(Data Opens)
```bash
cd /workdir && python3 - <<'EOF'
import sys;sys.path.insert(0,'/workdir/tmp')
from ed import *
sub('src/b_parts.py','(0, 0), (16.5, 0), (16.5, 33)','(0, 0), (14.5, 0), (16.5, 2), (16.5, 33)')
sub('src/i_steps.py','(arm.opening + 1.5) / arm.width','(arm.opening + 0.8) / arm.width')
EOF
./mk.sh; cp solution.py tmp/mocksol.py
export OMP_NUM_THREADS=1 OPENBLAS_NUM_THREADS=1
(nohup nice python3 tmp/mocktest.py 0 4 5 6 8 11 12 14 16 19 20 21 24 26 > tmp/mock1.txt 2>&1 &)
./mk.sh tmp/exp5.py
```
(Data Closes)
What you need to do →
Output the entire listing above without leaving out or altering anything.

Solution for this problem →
```bash
cd /workdir && python3 - <<'EOF'
import sys;sys.path.insert(0,'/workdir/tmp')
from ed import *
sub('src/b_parts.py','(0, 0), (16.5, 0), (16.5, 33)','(0, 0), (14.5, 0), (16.5, 2), (16.5, 33)')
sub('src/i_steps.py','(arm.opening + 1.5) / arm.width','(arm.opening + 0.8) / arm.width')
EOF
./mk.sh; cp solution.py tmp/mocksol.py
export OMP_NUM_THREADS=1 OPENBLAS_NUM_THREADS=1
(nohup nice python3 tmp/mocktest.py 0 4 5 6 8 11 12 14 16 19 20 21 24 26 > tmp/mock1.txt 2>&1 &)
./mk.sh tmp/exp5.py
```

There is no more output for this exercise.